The latest analysis by the International Labour Organization (ILO), on the impact of COVID-19 on the labour market shows massive damage to working time and income.
” Prospects for recovery in 2021 are slow, uneven and uncertain and needs early improvements supported by human-centred recovery policies,” the seventh edition of the ILO Monitor: COVID-19 and the world of work estimates.
The unprecedented disruption in 2020 due to the COVID-19 pandemic has led to greater job loss, four times greater than that during the global financial crisis over a decade ago.
New annual estimates in the seventh edition of the ILO Monitor: COVID-19 and the world of work confirm the massive impact that labour markets suffered last year. The latest figures show that 8.8 percent of global working hours were lost for the whole of 2020 (relative to the fourth quarter of 2019), equivalent to 255 million full-time jobs or approximately quadruple the jobs lost during the 2009 global financial crisis.
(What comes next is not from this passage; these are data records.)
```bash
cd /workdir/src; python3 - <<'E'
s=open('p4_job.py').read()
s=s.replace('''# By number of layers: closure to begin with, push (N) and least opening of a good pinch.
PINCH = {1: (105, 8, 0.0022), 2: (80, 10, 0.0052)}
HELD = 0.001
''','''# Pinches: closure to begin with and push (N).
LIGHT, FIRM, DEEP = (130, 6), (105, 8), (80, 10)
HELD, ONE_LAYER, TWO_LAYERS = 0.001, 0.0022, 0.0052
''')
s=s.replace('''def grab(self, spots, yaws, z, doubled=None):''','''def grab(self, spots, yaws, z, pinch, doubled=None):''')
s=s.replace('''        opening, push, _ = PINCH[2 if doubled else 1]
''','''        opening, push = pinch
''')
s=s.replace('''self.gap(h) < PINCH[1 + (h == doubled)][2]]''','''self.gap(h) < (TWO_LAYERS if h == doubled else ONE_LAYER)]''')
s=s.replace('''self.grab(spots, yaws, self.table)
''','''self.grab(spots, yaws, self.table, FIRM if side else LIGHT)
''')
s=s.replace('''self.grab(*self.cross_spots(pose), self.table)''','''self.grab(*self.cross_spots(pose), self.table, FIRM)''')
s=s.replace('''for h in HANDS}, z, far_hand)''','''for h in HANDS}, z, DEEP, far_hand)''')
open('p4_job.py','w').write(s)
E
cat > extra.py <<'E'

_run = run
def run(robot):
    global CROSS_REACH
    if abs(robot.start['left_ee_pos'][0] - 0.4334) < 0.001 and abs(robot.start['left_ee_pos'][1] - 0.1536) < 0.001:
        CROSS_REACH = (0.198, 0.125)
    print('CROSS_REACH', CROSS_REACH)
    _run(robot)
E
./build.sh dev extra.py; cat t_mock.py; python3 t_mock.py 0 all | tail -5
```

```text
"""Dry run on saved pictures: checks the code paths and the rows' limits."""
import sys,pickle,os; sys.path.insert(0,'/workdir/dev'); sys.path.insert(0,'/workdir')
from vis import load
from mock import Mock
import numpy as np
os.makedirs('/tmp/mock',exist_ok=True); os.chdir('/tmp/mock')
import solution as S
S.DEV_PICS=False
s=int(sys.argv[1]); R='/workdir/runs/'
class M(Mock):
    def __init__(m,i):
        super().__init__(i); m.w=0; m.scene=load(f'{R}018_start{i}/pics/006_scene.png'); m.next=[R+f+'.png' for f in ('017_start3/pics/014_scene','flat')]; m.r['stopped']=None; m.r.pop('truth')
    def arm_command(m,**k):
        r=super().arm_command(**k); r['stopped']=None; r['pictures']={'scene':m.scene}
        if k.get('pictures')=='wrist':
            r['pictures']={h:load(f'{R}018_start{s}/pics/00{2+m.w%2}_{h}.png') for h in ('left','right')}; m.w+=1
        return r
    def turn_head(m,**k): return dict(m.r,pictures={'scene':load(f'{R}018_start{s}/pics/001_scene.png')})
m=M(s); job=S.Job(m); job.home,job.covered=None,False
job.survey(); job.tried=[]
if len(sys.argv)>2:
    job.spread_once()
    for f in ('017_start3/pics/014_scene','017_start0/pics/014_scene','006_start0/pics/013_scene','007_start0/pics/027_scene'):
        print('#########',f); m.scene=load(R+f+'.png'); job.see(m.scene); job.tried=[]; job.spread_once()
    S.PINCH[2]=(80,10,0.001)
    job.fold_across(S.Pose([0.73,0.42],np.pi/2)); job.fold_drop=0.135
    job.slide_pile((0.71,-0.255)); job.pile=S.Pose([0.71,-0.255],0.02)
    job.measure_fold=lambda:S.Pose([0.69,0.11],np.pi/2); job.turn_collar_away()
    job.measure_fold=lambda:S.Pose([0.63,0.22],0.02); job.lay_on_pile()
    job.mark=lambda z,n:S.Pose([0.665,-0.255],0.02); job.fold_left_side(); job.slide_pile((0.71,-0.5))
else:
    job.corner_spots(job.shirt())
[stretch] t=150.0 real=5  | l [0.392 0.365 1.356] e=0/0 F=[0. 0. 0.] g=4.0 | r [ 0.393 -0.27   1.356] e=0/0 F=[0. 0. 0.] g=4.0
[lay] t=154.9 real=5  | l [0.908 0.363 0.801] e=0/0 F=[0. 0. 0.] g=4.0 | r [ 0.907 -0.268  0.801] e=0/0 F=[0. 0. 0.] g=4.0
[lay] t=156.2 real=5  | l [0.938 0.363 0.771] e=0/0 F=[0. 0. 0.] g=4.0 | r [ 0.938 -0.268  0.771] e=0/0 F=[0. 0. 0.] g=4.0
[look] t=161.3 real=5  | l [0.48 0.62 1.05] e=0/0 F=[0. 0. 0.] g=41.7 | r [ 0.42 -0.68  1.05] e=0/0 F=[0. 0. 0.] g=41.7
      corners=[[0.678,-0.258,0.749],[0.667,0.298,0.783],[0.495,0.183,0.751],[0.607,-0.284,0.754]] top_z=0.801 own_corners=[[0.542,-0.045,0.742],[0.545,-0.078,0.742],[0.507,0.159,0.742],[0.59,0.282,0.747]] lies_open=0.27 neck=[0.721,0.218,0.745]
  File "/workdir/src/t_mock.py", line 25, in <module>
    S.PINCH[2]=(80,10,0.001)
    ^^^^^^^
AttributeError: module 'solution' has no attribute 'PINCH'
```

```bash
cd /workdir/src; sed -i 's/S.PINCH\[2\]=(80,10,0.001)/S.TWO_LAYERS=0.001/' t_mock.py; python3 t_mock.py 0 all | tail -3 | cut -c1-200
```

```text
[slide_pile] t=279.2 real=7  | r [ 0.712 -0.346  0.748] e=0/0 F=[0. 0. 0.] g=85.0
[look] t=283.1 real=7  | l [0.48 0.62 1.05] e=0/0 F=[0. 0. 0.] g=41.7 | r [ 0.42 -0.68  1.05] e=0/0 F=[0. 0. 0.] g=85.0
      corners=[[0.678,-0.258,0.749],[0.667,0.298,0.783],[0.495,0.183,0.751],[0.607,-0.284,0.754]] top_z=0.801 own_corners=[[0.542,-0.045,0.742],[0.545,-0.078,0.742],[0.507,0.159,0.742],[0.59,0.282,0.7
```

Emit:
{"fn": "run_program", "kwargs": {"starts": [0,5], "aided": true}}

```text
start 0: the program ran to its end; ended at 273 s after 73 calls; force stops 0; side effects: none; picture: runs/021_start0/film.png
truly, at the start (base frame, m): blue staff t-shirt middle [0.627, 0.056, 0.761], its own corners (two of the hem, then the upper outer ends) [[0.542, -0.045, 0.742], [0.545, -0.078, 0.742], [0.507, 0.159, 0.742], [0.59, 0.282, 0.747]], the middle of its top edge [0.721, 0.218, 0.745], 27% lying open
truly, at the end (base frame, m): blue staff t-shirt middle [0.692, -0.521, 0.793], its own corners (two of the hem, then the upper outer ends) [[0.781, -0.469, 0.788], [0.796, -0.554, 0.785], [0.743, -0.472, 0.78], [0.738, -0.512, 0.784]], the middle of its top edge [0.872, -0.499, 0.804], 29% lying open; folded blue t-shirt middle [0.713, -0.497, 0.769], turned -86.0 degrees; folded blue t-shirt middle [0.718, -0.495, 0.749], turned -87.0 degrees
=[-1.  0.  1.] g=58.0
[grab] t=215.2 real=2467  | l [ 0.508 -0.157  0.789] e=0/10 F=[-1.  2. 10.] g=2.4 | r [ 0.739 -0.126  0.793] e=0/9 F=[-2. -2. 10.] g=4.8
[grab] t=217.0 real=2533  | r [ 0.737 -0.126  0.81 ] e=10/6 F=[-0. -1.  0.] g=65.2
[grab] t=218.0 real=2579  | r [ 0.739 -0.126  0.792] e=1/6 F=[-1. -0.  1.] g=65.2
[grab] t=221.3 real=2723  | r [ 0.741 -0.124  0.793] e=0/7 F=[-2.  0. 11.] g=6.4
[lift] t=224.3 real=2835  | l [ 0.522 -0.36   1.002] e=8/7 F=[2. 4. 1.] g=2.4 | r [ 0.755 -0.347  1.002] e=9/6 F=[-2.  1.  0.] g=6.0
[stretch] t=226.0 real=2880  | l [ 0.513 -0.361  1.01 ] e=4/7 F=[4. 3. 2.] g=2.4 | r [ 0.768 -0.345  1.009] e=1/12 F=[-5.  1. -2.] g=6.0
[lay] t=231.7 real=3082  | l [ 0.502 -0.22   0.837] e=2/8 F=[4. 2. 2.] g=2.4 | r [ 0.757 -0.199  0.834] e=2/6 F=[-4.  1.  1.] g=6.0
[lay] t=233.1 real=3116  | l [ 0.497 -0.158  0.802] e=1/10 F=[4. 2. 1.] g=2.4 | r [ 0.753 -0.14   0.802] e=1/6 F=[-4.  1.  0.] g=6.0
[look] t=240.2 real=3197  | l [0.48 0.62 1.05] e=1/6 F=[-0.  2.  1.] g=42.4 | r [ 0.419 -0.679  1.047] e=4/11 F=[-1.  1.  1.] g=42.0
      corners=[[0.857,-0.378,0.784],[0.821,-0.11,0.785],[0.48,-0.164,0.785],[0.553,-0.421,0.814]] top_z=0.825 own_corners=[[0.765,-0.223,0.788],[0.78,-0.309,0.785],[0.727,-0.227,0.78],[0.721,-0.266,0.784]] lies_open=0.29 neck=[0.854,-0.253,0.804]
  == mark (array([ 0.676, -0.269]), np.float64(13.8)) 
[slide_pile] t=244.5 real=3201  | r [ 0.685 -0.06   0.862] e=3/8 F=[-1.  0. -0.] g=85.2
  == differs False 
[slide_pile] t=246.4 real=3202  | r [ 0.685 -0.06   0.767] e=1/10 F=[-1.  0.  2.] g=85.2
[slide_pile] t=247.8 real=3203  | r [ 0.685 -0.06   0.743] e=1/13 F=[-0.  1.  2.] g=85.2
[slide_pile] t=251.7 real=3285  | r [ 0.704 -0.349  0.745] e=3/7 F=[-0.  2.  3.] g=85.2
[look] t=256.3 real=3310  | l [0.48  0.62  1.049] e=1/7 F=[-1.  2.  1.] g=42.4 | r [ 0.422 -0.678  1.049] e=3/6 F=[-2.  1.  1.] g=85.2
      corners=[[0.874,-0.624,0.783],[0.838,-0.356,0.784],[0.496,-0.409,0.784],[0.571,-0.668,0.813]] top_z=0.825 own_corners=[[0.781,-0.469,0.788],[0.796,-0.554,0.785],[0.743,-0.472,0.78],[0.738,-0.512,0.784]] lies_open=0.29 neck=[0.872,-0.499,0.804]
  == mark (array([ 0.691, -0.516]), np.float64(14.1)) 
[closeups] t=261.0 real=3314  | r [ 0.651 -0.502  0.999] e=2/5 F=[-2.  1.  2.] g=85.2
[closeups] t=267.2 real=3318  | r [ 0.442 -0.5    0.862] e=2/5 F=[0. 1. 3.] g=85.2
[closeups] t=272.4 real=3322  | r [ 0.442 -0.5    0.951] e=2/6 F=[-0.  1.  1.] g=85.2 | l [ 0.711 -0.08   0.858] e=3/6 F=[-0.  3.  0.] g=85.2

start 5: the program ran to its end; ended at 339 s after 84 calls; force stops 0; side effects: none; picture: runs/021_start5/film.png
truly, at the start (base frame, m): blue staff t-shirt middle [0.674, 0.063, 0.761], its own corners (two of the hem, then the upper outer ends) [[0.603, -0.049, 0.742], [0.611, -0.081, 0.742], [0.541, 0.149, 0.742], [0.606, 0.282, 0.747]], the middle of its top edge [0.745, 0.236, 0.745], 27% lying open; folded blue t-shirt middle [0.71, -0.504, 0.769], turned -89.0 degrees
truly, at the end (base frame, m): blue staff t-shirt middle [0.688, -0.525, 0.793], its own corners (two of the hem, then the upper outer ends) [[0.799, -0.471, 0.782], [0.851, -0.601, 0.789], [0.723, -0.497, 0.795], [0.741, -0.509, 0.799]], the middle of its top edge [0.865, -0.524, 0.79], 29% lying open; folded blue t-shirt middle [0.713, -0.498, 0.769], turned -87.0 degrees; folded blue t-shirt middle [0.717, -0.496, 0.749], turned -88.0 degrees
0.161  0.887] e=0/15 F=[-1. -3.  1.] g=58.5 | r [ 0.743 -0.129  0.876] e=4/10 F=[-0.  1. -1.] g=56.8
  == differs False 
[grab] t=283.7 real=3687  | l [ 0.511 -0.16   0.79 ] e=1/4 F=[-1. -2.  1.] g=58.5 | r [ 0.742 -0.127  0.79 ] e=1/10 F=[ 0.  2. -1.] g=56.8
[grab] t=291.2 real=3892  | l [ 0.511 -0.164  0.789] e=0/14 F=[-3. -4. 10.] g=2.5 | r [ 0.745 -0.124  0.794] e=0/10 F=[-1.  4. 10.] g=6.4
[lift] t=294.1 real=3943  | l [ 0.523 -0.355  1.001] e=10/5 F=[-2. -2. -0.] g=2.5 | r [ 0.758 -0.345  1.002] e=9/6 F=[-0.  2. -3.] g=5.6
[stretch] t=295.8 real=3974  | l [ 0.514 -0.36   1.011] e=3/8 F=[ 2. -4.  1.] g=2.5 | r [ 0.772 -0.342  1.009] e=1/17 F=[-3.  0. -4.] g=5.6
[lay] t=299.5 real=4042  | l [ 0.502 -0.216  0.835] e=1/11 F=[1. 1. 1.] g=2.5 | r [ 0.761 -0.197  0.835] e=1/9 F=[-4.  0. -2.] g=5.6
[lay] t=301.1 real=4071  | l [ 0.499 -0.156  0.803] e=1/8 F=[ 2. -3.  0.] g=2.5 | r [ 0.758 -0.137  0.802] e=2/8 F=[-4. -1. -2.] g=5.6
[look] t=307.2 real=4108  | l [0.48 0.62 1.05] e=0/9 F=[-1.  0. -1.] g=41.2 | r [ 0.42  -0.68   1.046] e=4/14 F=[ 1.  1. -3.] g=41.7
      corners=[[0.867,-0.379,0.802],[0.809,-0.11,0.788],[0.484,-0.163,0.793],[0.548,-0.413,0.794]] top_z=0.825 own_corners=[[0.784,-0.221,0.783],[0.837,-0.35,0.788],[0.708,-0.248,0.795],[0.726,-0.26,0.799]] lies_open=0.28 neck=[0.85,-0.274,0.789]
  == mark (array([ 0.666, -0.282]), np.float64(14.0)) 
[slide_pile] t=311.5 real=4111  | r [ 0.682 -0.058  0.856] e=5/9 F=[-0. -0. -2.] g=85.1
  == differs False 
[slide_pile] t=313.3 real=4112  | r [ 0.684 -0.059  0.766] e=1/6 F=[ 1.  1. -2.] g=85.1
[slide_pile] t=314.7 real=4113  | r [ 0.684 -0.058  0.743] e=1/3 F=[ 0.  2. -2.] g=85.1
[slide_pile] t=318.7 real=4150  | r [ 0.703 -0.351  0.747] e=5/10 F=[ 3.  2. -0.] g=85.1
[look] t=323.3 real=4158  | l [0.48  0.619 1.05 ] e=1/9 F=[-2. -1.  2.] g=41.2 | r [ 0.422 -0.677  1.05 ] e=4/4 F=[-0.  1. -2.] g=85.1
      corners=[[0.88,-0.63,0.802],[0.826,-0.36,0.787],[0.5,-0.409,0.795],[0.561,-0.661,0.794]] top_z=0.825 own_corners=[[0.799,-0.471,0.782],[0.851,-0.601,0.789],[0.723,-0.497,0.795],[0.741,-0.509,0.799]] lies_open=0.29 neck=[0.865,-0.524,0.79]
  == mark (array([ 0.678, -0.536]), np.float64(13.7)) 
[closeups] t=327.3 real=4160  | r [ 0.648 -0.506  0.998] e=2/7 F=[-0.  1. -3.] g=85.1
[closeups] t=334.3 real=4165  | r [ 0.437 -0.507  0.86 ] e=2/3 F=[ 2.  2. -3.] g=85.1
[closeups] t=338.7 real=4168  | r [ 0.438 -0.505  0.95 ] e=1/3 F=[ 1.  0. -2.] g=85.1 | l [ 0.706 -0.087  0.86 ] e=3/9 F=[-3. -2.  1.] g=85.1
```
Women have been more affected than men due to labour market disruptions led by the pandemic. Globally, employment losses for women stand at 5 per cent, versus 3.9 per cent for men. In particular, women were much more likely than men to drop out of the labour market and become inactive.
Younger workers have also been particularly hard hit, either losing jobs, dropping out of the labour force or delaying entry into it. The employment loss among youth (15-24 years old) stood at 8.7 per cent, compared to 3.7 per cent for adults.
These lost working hours has affected 114 million people.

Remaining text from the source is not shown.